Background
Noninvasive prenatal testing (NIPT) for common fetal aneuploidies has been widely adopted in clinical practice for its sensitivity and accuracy. However, detection of pathogenic copy number variations (pCNVs) or monogenic disorders (MDs) is inaccurate and not cost effective. Here we developed an assay, the noninvasive prenatal testing based on goodness‐of‐fit and graphical analysis of polymorphic sites (GGAP‐NIPT), to simultaneously detect fetal aneuploidies, pCNVs, and MDs.
Methods
Polymorphic sites were amplicon sequenced, followed by fetal fraction estimation using allelic reads counts and a robust linear regression model. The genotype of each polymorphic site or MD variant was then determined by allelic goodness‐of‐fit test or graphical analysis of its different alleles. Finally, aneuploidies and pCNVs were detected using collective goodness‐of‐fit test to select each best fit from all possible chromosomal models.
Results
Of the simulated 1,692 chromosomes and 1,895 pCNVs, all normals and variants were correctly identified (accuracy 100%, sensitivity 100%, specificity 100%). Of the 713,320 simulated MD variants, more than 90% of the genotypes were determined correctly (accuracy: 98.3 ± 1.0%; sensitivity: 98.7 ± 1.96%; specificity: 99.7 ± 0.6%).
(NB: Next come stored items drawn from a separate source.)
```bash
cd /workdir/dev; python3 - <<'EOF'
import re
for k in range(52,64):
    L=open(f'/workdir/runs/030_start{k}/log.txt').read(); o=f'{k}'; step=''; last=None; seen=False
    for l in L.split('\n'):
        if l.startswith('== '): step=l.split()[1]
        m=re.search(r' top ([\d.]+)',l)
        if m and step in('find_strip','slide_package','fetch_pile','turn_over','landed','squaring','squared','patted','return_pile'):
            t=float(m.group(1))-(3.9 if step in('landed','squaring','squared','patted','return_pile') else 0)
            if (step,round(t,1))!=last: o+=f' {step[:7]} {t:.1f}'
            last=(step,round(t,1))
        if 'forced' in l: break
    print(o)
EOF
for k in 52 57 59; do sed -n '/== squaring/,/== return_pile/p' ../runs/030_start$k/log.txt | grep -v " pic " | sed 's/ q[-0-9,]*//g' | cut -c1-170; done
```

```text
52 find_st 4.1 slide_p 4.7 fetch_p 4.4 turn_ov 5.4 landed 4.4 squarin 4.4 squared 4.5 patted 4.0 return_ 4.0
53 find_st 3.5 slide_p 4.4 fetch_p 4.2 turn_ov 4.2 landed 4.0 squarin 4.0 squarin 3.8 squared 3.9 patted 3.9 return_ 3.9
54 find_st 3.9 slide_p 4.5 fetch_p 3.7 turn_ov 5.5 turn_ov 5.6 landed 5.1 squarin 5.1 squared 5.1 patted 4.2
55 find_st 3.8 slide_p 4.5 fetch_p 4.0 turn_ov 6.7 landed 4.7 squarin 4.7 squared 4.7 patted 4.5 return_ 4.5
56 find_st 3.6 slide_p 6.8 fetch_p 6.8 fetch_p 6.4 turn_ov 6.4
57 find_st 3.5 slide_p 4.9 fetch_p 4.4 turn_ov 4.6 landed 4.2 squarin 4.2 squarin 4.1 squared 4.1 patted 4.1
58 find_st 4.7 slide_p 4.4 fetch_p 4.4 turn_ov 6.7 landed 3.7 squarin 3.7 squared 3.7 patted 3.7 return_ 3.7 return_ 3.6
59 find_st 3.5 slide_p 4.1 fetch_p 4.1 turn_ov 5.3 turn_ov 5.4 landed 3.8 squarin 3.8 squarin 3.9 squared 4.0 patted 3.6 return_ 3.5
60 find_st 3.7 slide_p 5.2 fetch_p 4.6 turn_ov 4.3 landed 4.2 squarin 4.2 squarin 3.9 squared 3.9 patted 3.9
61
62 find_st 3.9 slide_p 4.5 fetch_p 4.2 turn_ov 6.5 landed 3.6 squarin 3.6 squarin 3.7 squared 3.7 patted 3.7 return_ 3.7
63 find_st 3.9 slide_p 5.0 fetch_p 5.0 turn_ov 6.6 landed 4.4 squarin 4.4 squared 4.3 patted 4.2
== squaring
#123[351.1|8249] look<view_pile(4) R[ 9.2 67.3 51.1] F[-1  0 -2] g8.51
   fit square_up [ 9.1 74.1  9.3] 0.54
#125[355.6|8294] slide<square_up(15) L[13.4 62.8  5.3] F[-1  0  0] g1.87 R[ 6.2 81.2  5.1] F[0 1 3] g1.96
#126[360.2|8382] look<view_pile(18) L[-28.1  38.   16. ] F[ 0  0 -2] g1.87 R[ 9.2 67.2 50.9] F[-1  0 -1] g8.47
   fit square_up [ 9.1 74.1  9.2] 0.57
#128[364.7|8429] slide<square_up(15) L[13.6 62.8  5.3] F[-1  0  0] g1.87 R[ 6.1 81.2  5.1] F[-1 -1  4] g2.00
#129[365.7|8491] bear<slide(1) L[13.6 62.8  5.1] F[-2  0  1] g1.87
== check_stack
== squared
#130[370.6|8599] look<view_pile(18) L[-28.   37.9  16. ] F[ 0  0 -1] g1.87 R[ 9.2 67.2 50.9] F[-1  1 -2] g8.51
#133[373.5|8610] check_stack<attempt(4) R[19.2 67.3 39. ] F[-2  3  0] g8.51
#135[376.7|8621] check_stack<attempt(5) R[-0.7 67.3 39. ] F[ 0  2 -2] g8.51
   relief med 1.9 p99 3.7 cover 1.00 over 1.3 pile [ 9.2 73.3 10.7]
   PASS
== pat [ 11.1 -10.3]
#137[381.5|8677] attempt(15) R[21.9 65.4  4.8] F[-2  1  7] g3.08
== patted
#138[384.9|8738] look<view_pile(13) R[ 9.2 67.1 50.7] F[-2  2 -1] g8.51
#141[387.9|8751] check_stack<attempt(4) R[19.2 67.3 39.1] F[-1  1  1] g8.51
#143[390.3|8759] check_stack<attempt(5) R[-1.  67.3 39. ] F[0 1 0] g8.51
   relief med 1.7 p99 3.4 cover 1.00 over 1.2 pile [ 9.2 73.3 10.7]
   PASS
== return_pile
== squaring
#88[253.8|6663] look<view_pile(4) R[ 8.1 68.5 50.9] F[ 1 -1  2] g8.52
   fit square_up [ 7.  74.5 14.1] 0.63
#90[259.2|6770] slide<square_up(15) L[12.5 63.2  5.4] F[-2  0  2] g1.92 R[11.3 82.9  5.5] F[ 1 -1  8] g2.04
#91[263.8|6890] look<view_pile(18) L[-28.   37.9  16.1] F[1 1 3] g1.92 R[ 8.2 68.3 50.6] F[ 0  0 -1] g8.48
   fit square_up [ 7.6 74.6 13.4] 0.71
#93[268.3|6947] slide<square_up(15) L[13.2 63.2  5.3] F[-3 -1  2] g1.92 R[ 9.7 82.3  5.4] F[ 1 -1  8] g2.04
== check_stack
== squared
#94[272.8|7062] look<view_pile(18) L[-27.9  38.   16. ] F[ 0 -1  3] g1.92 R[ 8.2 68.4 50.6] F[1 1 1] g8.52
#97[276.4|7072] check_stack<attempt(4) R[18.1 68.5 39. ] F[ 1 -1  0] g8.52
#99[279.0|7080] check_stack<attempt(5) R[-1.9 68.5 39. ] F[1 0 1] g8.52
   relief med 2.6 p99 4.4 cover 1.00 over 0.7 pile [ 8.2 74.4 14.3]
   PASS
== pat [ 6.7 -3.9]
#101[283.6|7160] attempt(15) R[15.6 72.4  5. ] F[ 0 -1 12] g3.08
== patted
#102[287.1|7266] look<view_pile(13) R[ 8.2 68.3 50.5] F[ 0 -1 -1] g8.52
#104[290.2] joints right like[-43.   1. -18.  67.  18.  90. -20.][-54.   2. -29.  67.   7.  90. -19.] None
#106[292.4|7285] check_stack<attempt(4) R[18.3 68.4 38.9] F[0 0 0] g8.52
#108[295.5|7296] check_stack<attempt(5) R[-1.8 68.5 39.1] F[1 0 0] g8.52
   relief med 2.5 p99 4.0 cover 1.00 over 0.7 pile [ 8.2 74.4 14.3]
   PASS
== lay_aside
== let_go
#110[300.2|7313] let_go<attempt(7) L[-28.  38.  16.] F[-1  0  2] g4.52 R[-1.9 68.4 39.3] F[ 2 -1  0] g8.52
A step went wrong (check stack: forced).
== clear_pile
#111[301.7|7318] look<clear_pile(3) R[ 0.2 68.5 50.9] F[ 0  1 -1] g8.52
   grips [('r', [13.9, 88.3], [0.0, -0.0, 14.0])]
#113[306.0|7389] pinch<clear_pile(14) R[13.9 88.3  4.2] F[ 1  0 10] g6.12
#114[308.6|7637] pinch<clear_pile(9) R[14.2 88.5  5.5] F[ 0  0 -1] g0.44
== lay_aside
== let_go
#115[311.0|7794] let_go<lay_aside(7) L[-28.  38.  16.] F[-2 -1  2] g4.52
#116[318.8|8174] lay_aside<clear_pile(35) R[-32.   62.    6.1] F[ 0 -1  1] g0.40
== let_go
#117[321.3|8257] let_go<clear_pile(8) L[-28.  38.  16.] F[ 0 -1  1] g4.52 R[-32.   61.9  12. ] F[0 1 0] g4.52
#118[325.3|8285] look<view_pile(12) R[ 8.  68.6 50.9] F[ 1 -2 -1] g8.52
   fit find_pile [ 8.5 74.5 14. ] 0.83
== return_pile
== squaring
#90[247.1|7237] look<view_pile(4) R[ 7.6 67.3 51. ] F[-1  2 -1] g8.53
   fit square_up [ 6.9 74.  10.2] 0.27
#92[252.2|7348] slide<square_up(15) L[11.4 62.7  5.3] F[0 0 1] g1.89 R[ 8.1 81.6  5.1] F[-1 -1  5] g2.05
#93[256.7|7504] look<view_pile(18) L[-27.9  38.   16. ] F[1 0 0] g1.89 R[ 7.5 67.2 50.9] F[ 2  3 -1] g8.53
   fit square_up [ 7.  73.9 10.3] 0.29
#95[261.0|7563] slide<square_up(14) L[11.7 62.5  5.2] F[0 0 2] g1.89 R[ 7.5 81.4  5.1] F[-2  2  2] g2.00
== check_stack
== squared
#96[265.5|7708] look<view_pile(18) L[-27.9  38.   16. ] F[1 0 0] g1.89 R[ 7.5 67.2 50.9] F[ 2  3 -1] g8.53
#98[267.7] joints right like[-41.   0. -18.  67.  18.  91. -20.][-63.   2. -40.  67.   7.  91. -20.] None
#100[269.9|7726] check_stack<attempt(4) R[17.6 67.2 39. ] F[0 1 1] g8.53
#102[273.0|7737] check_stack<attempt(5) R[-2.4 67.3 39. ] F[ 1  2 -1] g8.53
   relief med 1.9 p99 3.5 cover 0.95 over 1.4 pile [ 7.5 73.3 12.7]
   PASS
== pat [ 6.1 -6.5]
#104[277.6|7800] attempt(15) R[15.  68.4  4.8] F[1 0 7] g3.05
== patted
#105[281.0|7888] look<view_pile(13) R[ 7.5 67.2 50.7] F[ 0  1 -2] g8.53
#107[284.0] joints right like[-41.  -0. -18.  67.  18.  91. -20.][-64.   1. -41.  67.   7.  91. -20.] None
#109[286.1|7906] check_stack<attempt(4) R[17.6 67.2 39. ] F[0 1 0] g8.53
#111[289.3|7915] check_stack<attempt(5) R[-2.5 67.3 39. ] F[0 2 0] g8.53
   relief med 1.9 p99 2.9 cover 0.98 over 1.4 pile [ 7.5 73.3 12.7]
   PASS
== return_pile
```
The detection accuracies of three public MD datasets were 95.70%, 93.43%, and 96.83%. For an MD validation dataset, 75% detection accuracy was observed when a site with sample replicates was analyzed individually, and 100% accuracy was achieved when analyzed collectively.
Conclusions
Fetal aneuploidies, pCNVs, and MDs could be detected simultaneously and with high accuracy through amplicon sequencing of polymorphic and target sites, which showed the potential of extending NIPT to an expanded panel of genetic disorders.